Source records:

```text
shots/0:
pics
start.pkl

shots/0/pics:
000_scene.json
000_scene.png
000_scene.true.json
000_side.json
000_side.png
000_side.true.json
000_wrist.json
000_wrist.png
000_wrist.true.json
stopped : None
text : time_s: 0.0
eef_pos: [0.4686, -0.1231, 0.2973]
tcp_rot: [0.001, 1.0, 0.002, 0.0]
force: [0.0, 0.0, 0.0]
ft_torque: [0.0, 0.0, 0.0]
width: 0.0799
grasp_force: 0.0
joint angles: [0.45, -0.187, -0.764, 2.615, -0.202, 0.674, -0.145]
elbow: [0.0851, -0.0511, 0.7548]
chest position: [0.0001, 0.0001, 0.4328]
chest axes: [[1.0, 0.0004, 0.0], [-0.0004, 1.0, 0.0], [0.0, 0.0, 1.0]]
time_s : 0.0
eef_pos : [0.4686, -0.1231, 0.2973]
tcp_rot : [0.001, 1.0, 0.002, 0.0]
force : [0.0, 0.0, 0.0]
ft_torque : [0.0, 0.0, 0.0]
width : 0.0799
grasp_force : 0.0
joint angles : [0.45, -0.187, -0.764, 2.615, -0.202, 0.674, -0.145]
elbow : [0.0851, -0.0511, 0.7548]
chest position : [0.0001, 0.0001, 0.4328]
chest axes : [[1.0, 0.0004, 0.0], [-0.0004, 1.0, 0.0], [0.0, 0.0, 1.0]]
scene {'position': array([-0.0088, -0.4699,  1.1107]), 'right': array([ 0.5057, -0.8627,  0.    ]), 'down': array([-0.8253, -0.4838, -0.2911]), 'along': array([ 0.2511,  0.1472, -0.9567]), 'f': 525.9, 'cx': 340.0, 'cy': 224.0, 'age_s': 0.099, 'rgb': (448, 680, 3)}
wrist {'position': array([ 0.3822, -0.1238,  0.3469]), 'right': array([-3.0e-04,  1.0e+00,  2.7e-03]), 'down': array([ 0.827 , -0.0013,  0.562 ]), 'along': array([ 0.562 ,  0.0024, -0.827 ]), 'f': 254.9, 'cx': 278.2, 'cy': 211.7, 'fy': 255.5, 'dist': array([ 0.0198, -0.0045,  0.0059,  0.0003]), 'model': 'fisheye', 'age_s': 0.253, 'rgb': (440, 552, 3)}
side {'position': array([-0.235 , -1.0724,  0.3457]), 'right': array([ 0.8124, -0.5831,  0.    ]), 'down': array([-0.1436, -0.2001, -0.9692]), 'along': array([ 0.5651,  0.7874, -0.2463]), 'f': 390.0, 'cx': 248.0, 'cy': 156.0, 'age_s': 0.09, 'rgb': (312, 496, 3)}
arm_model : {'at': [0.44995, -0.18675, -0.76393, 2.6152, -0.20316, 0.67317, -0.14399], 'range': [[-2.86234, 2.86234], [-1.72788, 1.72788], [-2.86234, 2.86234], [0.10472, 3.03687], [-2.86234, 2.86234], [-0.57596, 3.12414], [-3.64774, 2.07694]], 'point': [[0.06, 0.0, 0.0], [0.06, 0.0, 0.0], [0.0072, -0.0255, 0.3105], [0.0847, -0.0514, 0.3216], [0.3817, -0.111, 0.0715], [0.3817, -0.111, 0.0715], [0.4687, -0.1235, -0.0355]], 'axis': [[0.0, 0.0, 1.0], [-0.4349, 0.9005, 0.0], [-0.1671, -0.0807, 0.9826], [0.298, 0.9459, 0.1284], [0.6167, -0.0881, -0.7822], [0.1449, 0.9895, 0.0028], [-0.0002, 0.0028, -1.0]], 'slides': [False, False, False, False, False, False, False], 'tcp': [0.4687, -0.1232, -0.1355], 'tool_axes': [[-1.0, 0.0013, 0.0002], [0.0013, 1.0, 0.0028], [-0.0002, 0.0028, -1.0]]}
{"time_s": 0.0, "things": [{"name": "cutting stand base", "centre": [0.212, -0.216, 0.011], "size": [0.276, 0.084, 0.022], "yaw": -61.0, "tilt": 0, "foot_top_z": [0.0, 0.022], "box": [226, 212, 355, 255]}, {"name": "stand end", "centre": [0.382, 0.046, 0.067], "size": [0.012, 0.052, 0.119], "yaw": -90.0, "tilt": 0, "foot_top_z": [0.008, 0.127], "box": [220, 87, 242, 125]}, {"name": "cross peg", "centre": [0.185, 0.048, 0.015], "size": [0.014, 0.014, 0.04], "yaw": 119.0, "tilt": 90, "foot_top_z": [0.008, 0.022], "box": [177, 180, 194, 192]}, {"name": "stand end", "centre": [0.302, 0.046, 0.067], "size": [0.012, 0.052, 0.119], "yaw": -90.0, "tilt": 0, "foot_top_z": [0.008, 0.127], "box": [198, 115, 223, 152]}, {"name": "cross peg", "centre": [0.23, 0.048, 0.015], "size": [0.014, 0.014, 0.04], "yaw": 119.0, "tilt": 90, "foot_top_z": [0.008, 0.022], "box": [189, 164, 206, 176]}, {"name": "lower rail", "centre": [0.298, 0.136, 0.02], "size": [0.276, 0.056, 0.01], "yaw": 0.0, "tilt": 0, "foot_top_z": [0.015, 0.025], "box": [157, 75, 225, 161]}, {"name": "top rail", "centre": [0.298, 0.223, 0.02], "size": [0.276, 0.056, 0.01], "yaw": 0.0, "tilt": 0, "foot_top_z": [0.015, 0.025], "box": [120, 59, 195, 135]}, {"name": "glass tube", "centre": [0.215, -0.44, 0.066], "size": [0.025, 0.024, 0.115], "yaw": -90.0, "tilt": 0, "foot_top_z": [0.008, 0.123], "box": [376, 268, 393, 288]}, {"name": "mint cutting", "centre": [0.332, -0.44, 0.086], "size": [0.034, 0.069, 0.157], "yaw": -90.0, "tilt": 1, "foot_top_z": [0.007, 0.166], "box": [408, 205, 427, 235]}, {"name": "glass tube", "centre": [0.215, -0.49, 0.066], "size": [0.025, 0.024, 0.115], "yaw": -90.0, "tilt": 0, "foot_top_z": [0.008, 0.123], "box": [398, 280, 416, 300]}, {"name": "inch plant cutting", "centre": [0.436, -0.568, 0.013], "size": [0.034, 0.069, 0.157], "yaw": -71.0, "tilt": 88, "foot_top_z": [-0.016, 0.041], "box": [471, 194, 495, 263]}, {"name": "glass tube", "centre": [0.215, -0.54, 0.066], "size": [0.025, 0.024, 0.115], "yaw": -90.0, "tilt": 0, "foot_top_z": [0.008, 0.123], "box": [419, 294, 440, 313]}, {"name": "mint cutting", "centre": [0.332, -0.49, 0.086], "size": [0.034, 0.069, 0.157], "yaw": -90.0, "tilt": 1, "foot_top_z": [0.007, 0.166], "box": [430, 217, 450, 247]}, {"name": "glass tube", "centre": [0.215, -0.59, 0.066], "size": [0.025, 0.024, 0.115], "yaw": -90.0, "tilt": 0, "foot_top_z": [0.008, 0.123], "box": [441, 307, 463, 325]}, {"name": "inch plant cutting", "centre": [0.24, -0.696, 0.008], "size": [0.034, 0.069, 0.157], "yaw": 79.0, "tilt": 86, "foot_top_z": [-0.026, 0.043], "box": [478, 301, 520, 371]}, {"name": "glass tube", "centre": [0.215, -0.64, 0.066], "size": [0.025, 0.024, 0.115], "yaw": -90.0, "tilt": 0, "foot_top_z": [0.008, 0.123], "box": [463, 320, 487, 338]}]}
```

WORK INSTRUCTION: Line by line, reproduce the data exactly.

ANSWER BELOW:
```text
shots/0:
pics
start.pkl

shots/0/pics:
000_scene.json
000_scene.png
000_scene.true.json
000_side.json
000_side.png
000_side.true.json
000_wrist.json
000_wrist.png
000_wrist.true.json
stopped : None
text : time_s: 0.0
eef_pos: [0.4686, -0.1231, 0.2973]
tcp_rot: [0.001, 1.0, 0.002, 0.0]
force: [0.0, 0.0, 0.0]
ft_torque: [0.0, 0.0, 0.0]
width: 0.0799
grasp_force: 0.0
joint angles: [0.45, -0.187, -0.764, 2.615, -0.202, 0.674, -0.145]
elbow: [0.0851, -0.0511, 0.7548]
chest position: [0.0001, 0.0001, 0.4328]
chest axes: [[1.0, 0.0004, 0.0], [-0.0004, 1.0, 0.0], [0.0, 0.0, 1.0]]
time_s : 0.0
eef_pos : [0.4686, -0.1231, 0.2973]
tcp_rot : [0.001, 1.0, 0.002, 0.0]
force : [0.0, 0.0, 0.0]
ft_torque : [0.0, 0.0, 0.0]
width : 0.0799
grasp_force : 0.0
joint angles : [0.45, -0.187, -0.764, 2.615, -0.202, 0.674, -0.145]
elbow : [0.0851, -0.0511, 0.7548]
chest position : [0.0001, 0.0001, 0.4328]
chest axes : [[1.0, 0.0004, 0.0], [-0.0004, 1.0, 0.0], [0.0, 0.0, 1.0]]
scene {'position': array([-0.0088, -0.4699,  1.1107]), 'right': array([ 0.5057, -0.8627,  0.    ]), 'down': array([-0.8253, -0.4838, -0.2911]), 'along': array([ 0.2511,  0.1472, -0.9567]), 'f': 525.9, 'cx': 340.0, 'cy': 224.0, 'age_s': 0.099, 'rgb': (448, 680, 3)}
wrist {'position': array([ 0.3822, -0.1238,  0.3469]), 'right': array([-3.0e-04,  1.0e+00,  2.7e-03]), 'down': array([ 0.827 , -0.0013,  0.562 ]), 'along': array([ 0.562 ,  0.0024, -0.827 ]), 'f': 254.9, 'cx': 278.2, 'cy': 211.7, 'fy': 255.5, 'dist': array([ 0.0198, -0.0045,  0.0059,  0.0003]), 'model': 'fisheye', 'age_s': 0.253, 'rgb': (440, 552, 3)}
side {'position': array([-0.235 , -1.0724,  0.3457]), 'right': array([ 0.8124, -0.5831,  0.    ]), 'down': array([-0.1436, -0.2001, -0.9692]), 'along': array([ 0.5651,  0.7874, -0.2463]), 'f': 390.0, 'cx': 248.0, 'cy': 156.0, 'age_s': 0.09, 'rgb': (312, 496, 3)}
arm_model : {'at': [0.44995, -0.18675, -0.76393, 2.6152, -0.20316, 0.67317, -0.14399], 'range': [[-2.86234, 2.86234], [-1.72788, 1.72788], [-2.86234, 2.86234], [0.10472, 3.03687], [-2.86234, 2.86234], [-0.57596, 3.12414], [-3.64774, 2.07694]], 'point': [[0.06, 0.0, 0.0], [0.06, 0.0, 0.0], [0.0072, -0.0255, 0.3105], [0.0847, -0.0514, 0.3216], [0.3817, -0.111, 0.0715], [0.3817, -0.111, 0.0715], [0.4687, -0.1235, -0.0355]], 'axis': [[0.0, 0.0, 1.0], [-0.4349, 0.9005, 0.0], [-0.1671, -0.0807, 0.9826], [0.298, 0.9459, 0.1284], [0.6167, -0.0881, -0.7822], [0.1449, 0.9895, 0.0028], [-0.0002, 0.0028, -1.0]], 'slides': [False, False, False, False, False, False, False], 'tcp': [0.4687, -0.1232, -0.1355], 'tool_axes': [[-1.0, 0.0013, 0.0002], [0.0013, 1.0, 0.0028], [-0.0002, 0.0028, -1.0]]}
{"time_s": 0.0, "things": [{"name": "cutting stand base", "centre": [0.212, -0.216, 0.011], "size": [0.276, 0.084, 0.022], "yaw": -61.0, "tilt": 0, "foot_top_z": [0.0, 0.022], "box": [226, 212, 355, 255]}, {"name": "stand end", "centre": [0.382, 0.046, 0.067], "size": [0.012, 0.052, 0.119], "yaw": -90.0, "tilt": 0, "foot_top_z": [0.008, 0.127], "box": [220, 87, 242, 125]}, {"name": "cross peg", "centre": [0.185, 0.048, 0.015], "size": [0.014, 0.014, 0.04], "yaw": 119.0, "tilt": 90, "foot_top_z": [0.008, 0.022], "box": [177, 180, 194, 192]}, {"name": "stand end", "centre": [0.302, 0.046, 0.067], "size": [0.012, 0.052, 0.119], "yaw": -90.0, "tilt": 0, "foot_top_z": [0.008, 0.127], "box": [198, 115, 223, 152]}, {"name": "cross peg", "centre": [0.23, 0.048, 0.015], "size": [0.014, 0.014, 0.04], "yaw": 119.0, "tilt": 90, "foot_top_z": [0.008, 0.022], "box": [189, 164, 206, 176]}, {"name": "lower rail", "centre": [0.298, 0.136, 0.02], "size": [0.276, 0.056, 0.01], "yaw": 0.0, "tilt": 0, "foot_top_z": [0.015, 0.025], "box": [157, 75, 225, 161]}, {"name": "top rail", "centre": [0.298, 0.223, 0.02], "size": [0.276, 0.056, 0.01], "yaw": 0.0, "tilt": 0, "foot_top_z": [0.015, 0.025], "box": [120, 59, 195, 135]}, {"name": "glass tube", "centre": [0.215, -0.44, 0.066], "size": [0.025, 0.024, 0.115], "yaw": -90.0, "tilt": 0, "foot_top_z": [0.008, 0.123], "box": [376, 268, 393, 288]}, {"name": "mint cutting", "centre": [0.332, -0.44, 0.086], "size": [0.034, 0.069, 0.157], "yaw": -90.0, "tilt": 1, "foot_top_z": [0.007, 0.166], "box": [408, 205, 427, 235]}, {"name": "glass tube", "centre": [0.215, -0.49, 0.066], "size": [0.025, 0.024, 0.115], "yaw": -90.0, "tilt": 0, "foot_top_z": [0.008, 0.123], "box": [398, 280, 416, 300]}, {"name": "inch plant cutting", "centre": [0.436, -0.568, 0.013], "size": [0.034, 0.069, 0.157], "yaw": -71.0, "tilt": 88, "foot_top_z": [-0.016, 0.041], "box": [471, 194, 495, 263]}, {"name": "glass tube", "centre": [0.215, -0.54, 0.066], "size": [0.025, 0.024, 0.115], "yaw": -90.0, "tilt": 0, "foot_top_z": [0.008, 0.123], "box": [419, 294, 440, 313]}, {"name": "mint cutting", "centre": [0.332, -0.49, 0.086], "size": [0.034, 0.069, 0.157], "yaw": -90.0, "tilt": 1, "foot_top_z": [0.007, 0.166], "box": [430, 217, 450, 247]}, {"name": "glass tube", "centre": [0.215, -0.59, 0.066], "size": [0.025, 0.024, 0.115], "yaw": -90.0, "tilt": 0, "foot_top_z": [0.008, 0.123], "box": [441, 307, 463, 325]}, {"name": "inch plant cutting", "centre": [0.24, -0.696, 0.008], "size": [0.034, 0.069, 0.157], "yaw": 79.0, "tilt": 86, "foot_top_z": [-0.026, 0.043], "box": [478, 301, 520, 371]}, {"name": "glass tube", "centre": [0.215, -0.64, 0.066], "size": [0.025, 0.024, 0.115], "yaw": -90.0, "tilt": 0, "foot_top_z": [0.008, 0.123], "box": [463, 320, 487, 338]}]}
```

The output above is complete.